Wenn alle Blätter gefallen sind, sollte der Gärtner Totholz herausschneiden. Wer es im Sommer versäumt hat, seine Hecke zu schneiden, kann es noch vor dem Winter gut tun. Allerdings nicht zu früh: "Besser den letzten Heckenschnitt machen, wenn die ersten Nachtfröste kommen und die Pflanzen aufhören zu wachsen", rät Beier. "Bei starkem Frost unter minus fünf Grad darf nicht geschnitten werden."

5. Einpacken:

Auch wenn grundsätzlich winterharte Kübelpflanzen gut im Freien bleiben können, ihren Topf sollte man einwickeln. So sind die Wurzeln besser vor Frost geschützt. Dafür eignet sich eine Noppenfolie - aber eben nur für den Topf. Die Pflanzen selbst dürfen niemals mit luft- und lichtundurchlässigen Materialien bedeckt sein, denn darunter schwitzen sie und könnten zu früh antreiben. Außerdem benötigen die Immergrünen auch im Winter Luft und Licht zur Photosynthese. Guter Frostschutz ist hier Reisig. Für Jutesäcke gilt das ebenso.

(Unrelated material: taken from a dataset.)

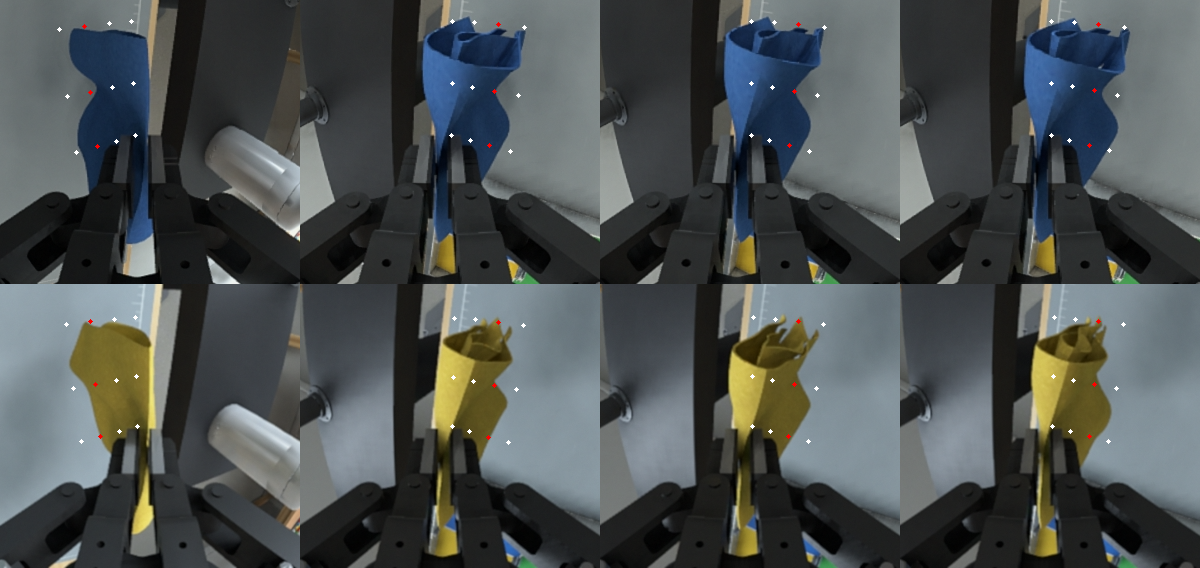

Auch Stauden im Gartenboden, die im ersten Jahr dort stehen, brauchen etwas Schutz. "Hier kann man die Wurzeln mit Ästen von Tannen oder Fichten abdecken", rät Fricke. "Veredelte Rosen sollten an der Veredelungsstelle geschützt werden." Einfach Erde anhäufeln, bis die empfindliche Stelle bedeckt ist. Rosenstämmchen sollten vollständig mit Jute eingepackt werden. Aber die Gartenexpertin betont auch: "Bei schönen Herbsttagen kann man auf die Verpackung verzichten." Sonst wird es den Pflanzen zu heiß, und sie treiben an. "Bei Nachtfrösten sollten die Pflanzen aber unbedingt geschützt werden."

6. Gräser zusammenbinden:

Hohe Gräser wie Chinaschilf oder Pampasgras kann man im Herbst zusammenbinden. "Dazu rafft man die Halme zusammen und dreht sie noch etwas", sagt Brunken. "So kommt kein Wasser in die Gräsermitte. Das schützt vor Frostschäden." Mit einer edlen Kordel oder einem breiten Band versehen, werden die Bündel auch zu einem Blickfang im Garten.

7. Igel, Vögel und Insekten schützen:

Im Winter brauchen nicht nur die Pflanzen besonderen Schutz. Auch die Tiere sind auf Hilfe angewiesen. "Einen Laub- oder Reisighaufen in einer Ecke des Gartens können Igel das als Winter-Unterschlupf nutzen", sagt Brunken. "Man kann auch die Tür zum Gartenhäuschen offen lassen, damit Schmetterlinge und andere Nützlinge, die als Erwachsene überwintern, sich dort einen Platz suchen können." Mit aufgeschichteten Holzstapeln lassen sich Insektenhotels anlegen. Natürlich sind auch Futterstellen für Vögel eine Hilfe.